Phantom type 'a' is a rigid type variable

Question

{-# LANGUAGE EmptyDataDecls #-}
module Main where

main :: IO ()
main = pure ()

data P a = P Int 
data D1
data D2

class C a where
instance C D1 where
instance C D2 where

mkP_D1 :: Int -> P D1
mkP_D1 = P

mkP_D2 :: Int -> P D2
mkP_D2 = P

ps :: C a => [P a]
ps = [mkP_D1 1, mkP_D2 2] 

qs :: Num a => [a]
qs = [1, 2]

gives compiler error

• Couldn't match type 'a' with 'D1' 'a' is a rigid type variable bound by the type signature for: ps :: forall a. C a => [P a]

  Expected type: P a Actual type: P D1

• In the expression: mkP_D1 1 In the expression: [mkP_D1 1, mkP_D2 2] In an equation for 'ps': ps = [mkP_D1 1, mkP_D2 2]

• Relevant bindings include ps :: [P a]

  line 22: ps = [mkP_D1 1, mkP_D2 2]

Why is it that qs works fine, but yet ps does not?

Answer 1

I will try to provide some intuition, simplifying things a bit.

ps :: C a => [P a] is a contract between the implementation of ps and its user. According to it,

• the user can choose any a
• the user must prove that C a holds
• then, the implementation must provide a value of type [P a].

For instance, the user could choose a ~ D1. The instance is then used to prove C D1, so the contract is satisfied. The implementation must then, in this case, provide a value of type [P D1].

Your implementation is [mkP_D1 1, mkP_D2 2]. For the above case, the value mkP_D1 1 follows the contract since it's a P D1. However, mkP_D2 2 is not a P D1 (but is a P D2), violating the contract.

Since there is an instance where the user fulfills the contract but the implementation does not, the code is rejected by the type checker.

More pedantically, the issue here is that a is chosen by the user, not the implementation. If the implementation tries to choose some specific type a, there is a chance the user will pick something else, and the compiler will rightfully complain in that case.

Why is it that qs works fine?

qs :: Num a => [a]
qs = [1, 2]

Here the user chooses a, but qs does not. Indeed, 1 is of any (numeric) type a, and so is 2.

Compare this with ps, which tries to choose a. Incidentally, ps not only tries to chooses a to be D1 (which would already trigger the "rigid variable" error), but also tries to choose a to be D2 (which makes the situation even worse).

A possible working implementation is to add a method to the class:

class C a where
  mkP :: Int -> P a

instance C D1 where
  mkP = P

instance C D2 where
  mkP = P

ps :: C a => [P a]
ps = [mkP 1, mkP 2] 

Note that this is only an example.

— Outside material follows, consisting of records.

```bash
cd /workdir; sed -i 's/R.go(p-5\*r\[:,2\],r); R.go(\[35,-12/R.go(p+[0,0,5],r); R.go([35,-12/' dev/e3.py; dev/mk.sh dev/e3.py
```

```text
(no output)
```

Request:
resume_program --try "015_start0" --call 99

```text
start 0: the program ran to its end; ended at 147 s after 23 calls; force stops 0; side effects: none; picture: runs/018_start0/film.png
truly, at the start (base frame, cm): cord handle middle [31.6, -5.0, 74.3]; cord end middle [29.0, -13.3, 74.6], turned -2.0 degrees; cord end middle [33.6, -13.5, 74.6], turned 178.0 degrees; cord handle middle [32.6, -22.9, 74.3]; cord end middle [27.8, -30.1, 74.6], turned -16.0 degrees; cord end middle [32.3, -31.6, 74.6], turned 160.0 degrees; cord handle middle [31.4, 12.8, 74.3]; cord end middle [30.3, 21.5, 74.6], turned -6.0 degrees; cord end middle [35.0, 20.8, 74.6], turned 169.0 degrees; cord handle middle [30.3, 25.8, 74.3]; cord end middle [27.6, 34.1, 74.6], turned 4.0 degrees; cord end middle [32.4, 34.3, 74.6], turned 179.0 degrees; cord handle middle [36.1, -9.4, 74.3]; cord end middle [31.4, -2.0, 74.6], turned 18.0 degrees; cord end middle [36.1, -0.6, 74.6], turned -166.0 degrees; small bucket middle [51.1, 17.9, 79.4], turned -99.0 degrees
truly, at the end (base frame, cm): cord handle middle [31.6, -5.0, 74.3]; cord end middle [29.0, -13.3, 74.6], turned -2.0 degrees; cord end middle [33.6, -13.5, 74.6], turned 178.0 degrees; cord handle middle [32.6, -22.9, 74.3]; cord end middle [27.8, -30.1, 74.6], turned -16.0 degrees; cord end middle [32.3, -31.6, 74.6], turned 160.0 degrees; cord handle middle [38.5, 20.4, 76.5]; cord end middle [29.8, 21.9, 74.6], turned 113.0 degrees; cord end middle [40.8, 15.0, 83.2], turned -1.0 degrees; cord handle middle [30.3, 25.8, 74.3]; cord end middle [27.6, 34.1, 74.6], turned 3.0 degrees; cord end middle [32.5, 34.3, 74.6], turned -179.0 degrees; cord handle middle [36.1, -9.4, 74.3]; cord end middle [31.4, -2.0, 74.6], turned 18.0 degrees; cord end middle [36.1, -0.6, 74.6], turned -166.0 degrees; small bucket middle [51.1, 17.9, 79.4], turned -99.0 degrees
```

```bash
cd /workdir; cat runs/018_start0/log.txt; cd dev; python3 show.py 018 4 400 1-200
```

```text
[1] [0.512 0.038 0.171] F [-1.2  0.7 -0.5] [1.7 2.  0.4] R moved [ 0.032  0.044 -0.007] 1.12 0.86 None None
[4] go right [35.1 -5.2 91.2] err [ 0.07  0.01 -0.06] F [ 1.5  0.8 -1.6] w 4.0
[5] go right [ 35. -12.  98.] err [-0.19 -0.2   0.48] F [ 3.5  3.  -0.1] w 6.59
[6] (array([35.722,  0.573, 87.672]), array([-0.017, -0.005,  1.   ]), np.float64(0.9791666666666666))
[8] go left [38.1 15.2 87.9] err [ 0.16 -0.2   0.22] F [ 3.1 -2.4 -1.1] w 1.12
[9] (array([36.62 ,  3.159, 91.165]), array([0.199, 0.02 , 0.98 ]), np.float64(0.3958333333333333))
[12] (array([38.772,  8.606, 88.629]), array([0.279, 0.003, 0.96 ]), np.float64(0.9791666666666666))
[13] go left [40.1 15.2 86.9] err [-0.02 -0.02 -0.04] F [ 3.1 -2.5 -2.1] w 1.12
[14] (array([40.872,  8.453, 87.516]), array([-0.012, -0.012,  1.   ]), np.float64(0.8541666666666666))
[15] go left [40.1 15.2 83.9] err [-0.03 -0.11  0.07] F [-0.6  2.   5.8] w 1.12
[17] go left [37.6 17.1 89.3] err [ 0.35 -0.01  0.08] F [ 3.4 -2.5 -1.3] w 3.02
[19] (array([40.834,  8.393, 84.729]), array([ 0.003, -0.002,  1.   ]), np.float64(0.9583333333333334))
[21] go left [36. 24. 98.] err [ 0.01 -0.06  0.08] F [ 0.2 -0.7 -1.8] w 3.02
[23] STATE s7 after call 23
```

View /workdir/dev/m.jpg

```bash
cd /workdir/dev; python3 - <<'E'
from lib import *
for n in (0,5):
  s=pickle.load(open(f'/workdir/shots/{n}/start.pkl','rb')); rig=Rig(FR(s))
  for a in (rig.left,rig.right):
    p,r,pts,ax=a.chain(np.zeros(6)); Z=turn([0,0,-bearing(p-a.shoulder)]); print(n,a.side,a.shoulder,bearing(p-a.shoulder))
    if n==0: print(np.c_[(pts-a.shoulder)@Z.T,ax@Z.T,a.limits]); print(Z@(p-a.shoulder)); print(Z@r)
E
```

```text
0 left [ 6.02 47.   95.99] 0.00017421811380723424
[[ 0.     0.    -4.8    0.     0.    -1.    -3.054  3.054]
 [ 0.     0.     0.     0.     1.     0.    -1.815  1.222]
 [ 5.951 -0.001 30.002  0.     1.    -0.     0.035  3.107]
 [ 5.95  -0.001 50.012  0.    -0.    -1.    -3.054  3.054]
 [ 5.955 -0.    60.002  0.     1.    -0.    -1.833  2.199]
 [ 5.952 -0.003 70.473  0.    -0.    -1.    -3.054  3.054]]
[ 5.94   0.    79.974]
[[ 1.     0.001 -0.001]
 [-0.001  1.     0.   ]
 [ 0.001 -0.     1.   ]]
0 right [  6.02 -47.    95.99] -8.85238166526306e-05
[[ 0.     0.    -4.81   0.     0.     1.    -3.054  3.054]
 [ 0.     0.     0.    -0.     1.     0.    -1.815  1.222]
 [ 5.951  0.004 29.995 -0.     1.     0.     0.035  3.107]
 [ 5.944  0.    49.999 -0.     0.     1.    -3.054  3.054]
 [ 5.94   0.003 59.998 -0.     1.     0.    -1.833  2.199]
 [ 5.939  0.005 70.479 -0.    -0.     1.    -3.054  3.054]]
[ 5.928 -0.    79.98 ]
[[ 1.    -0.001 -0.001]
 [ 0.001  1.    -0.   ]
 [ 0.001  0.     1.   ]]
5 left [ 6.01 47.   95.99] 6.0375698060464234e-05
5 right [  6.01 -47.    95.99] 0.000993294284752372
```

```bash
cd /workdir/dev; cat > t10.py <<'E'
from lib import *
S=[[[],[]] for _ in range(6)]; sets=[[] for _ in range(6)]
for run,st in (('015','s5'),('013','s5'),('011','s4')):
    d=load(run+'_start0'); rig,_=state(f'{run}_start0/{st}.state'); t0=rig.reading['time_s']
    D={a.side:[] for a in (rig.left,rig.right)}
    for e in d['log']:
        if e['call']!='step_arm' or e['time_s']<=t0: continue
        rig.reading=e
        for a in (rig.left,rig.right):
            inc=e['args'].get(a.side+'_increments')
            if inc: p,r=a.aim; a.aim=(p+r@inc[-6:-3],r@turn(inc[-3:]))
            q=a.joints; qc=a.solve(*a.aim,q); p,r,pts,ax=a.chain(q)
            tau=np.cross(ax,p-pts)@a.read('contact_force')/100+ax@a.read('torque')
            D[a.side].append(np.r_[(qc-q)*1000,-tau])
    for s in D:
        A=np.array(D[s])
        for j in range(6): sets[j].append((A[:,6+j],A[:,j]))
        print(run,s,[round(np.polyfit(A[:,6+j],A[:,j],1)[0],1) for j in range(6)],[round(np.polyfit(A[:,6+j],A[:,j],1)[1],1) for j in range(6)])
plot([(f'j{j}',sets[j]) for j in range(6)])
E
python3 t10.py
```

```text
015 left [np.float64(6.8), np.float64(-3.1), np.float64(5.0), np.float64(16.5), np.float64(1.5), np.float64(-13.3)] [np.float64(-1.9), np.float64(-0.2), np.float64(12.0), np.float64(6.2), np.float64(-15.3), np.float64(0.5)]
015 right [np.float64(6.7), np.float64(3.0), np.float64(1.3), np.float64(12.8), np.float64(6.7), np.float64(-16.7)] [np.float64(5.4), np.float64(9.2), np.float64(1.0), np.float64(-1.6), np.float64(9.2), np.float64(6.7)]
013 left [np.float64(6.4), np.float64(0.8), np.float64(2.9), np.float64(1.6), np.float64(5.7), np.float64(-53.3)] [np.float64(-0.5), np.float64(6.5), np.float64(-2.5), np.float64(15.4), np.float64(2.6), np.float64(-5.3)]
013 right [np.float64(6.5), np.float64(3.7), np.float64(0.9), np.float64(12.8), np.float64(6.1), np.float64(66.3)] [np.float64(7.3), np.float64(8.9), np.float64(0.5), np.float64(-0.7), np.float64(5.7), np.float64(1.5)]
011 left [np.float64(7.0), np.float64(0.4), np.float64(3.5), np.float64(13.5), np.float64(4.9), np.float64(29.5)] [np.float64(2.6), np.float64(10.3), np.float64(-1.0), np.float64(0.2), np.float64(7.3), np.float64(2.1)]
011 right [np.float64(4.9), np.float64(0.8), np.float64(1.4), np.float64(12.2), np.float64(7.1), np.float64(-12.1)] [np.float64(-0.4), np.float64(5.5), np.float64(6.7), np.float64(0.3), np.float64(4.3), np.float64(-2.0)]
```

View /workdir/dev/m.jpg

You could use P directly and avoid introducing the new method in the class.

Answer 2

All elements of a list must have the same type. qs works because all its elements have the same type a. ps doesn't work, because its first element has type P D1 and its second element has type P D2. Different types. No can do.

From the comments, it became evident that what you're really looking for is for each value to have a different Dx and pack its own constraint C with it. To achieve that, wrap it in a GADT:

data PP where
  PP :: forall a. C a => P a -> PP

ps :: [PP]
ps = [PP (mkP_D1 1), PP (mkP_D2 2)]

Here, the constructor PP packs inside of it not only a value P a, but also the type a and its corresponding constraint C a.

Q: Ooooh, but that's so inconvenient! I have to wrap every value in PP! Can't I do without that?

Short answer - no, you can't. As stated before, all elements of a list must have the same type, period. And if you want to jam different types in there, you have to wrap their differences somehow so they're not visible anymore.